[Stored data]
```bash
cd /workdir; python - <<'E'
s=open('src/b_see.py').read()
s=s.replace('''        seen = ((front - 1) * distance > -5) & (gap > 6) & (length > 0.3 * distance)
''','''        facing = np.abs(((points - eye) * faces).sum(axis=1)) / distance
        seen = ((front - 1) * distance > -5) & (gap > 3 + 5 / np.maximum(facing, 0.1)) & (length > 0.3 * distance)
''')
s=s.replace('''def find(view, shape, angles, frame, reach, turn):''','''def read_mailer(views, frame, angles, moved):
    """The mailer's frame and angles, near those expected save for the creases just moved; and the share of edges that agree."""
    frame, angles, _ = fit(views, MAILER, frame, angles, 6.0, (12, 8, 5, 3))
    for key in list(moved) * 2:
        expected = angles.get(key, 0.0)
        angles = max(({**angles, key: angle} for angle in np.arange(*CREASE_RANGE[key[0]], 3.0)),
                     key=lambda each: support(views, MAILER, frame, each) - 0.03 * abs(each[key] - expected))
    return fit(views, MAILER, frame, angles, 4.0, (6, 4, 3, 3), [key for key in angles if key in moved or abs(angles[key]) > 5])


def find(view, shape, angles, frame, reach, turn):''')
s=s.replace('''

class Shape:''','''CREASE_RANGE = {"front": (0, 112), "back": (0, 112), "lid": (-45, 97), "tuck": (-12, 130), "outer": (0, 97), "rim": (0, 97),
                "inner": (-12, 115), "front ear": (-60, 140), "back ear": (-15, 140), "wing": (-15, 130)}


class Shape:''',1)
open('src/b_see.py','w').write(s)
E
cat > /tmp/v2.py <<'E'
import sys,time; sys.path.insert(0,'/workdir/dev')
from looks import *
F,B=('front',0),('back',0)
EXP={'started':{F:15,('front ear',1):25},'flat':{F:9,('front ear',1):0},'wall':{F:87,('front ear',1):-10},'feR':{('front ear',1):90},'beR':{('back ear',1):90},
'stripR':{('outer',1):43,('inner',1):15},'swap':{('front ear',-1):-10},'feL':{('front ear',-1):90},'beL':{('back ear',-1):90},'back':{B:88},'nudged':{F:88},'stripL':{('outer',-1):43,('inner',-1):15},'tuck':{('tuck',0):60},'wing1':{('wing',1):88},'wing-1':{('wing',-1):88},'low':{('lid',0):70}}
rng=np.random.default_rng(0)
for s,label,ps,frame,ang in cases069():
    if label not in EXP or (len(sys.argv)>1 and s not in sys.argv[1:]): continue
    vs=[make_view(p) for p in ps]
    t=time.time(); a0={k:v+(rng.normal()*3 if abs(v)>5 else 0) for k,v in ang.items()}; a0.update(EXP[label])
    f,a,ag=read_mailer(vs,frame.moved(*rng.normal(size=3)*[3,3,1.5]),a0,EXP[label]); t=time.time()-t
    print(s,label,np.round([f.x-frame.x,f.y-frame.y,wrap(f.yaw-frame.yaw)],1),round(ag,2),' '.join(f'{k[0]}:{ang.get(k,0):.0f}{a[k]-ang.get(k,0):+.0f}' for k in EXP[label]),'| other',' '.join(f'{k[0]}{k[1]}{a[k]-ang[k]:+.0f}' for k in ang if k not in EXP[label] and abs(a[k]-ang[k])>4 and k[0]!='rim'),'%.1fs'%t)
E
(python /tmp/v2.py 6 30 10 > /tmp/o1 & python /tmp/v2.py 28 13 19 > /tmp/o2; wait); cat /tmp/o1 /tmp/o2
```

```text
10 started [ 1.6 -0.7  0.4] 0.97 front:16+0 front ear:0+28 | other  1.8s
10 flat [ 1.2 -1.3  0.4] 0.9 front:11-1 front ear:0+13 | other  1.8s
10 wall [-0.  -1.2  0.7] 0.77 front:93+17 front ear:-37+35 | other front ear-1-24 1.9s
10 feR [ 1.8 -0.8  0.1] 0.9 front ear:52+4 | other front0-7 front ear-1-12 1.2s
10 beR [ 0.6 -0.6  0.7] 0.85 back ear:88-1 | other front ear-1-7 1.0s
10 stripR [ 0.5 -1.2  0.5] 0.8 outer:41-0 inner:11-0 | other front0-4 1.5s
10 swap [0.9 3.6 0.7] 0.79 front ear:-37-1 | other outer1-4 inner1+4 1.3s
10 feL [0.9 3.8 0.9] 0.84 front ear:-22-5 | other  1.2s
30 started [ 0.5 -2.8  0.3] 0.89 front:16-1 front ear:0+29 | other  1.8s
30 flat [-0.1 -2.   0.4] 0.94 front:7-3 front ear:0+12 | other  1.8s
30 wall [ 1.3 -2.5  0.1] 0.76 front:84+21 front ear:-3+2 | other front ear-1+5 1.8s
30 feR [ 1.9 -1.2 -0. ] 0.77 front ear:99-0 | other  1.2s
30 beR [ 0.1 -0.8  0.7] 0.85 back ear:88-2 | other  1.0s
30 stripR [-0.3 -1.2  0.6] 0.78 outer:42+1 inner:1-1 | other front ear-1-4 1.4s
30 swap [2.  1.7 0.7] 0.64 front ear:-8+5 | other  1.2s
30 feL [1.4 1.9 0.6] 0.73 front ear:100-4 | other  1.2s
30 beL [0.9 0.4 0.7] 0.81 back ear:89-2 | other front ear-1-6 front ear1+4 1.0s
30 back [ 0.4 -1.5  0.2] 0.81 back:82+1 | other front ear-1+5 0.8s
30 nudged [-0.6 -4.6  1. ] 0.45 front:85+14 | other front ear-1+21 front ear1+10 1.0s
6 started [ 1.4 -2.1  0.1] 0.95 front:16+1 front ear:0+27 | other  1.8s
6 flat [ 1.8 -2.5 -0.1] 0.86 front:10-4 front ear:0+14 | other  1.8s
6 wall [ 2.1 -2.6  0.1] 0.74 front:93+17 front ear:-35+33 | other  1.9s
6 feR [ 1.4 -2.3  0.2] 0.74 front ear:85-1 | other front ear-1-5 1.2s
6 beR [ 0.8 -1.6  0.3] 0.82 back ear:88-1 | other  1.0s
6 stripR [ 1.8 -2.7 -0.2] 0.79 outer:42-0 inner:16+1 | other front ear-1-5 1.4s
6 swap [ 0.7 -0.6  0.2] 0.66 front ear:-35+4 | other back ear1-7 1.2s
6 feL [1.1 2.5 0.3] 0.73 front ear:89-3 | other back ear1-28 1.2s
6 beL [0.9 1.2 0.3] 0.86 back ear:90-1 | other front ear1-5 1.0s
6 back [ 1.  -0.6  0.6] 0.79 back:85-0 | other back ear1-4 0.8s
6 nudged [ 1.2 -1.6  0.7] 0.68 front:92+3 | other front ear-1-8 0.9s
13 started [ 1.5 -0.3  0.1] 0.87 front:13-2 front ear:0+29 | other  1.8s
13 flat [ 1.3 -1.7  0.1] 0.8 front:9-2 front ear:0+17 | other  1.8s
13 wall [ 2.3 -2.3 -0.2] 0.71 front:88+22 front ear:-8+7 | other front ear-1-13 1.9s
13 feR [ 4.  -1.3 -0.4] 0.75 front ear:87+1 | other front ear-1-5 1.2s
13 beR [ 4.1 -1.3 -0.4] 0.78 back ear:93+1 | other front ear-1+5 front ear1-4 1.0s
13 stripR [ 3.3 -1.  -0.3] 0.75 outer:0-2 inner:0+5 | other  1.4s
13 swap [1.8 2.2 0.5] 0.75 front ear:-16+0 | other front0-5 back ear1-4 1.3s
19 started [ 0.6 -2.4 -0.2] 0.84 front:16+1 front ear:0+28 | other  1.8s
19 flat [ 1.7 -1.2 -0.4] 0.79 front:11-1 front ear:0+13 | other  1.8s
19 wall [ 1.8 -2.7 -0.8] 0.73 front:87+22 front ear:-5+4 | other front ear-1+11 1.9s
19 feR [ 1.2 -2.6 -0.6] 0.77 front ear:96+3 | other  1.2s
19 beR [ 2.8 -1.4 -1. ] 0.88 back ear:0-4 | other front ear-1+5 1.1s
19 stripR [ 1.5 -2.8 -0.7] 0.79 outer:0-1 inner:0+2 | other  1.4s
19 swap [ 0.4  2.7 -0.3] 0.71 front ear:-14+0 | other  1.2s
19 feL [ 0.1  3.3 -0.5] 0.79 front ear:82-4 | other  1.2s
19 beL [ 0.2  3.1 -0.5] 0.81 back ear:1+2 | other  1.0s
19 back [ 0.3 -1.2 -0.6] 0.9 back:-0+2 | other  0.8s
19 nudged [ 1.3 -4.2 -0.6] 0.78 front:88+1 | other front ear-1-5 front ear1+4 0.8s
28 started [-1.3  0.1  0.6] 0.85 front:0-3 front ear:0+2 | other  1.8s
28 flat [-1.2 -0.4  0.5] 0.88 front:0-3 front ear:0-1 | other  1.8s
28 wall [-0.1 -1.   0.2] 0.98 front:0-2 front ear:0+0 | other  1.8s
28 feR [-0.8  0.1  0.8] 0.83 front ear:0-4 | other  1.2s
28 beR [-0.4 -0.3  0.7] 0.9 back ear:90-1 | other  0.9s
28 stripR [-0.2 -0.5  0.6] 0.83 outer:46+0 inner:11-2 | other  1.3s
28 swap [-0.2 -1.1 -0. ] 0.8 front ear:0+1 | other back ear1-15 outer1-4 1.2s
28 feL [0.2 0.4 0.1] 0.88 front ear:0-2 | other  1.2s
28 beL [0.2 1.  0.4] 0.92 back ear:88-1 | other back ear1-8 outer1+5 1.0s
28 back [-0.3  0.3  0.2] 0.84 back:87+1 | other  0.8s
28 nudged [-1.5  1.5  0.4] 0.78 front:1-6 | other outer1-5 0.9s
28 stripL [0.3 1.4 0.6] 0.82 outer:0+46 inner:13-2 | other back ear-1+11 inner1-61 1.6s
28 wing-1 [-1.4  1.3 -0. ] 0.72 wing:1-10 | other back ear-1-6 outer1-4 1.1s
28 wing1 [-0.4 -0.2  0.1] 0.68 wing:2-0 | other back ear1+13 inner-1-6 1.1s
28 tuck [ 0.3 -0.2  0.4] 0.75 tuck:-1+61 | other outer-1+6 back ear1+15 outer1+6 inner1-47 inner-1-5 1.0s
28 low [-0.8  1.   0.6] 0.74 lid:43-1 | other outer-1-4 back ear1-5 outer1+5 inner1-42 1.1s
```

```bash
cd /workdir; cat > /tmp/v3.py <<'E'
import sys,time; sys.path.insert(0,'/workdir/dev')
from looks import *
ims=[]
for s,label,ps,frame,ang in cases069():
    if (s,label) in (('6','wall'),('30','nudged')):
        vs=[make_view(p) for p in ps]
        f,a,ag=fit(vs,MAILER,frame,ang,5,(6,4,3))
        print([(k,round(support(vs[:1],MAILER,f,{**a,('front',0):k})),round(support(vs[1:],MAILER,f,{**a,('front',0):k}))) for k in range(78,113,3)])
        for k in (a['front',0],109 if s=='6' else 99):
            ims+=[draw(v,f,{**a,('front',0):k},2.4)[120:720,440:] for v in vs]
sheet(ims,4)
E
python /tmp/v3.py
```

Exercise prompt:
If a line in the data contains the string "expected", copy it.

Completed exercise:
    """The mailer's frame and angles, near those expected save for the creases just moved; and the share of edges that agree."""
        expected = angles.get(key, 0.0)
                     key=lambda each: support(views, MAILER, frame, each) - 0.03 * abs(each[key] - expected))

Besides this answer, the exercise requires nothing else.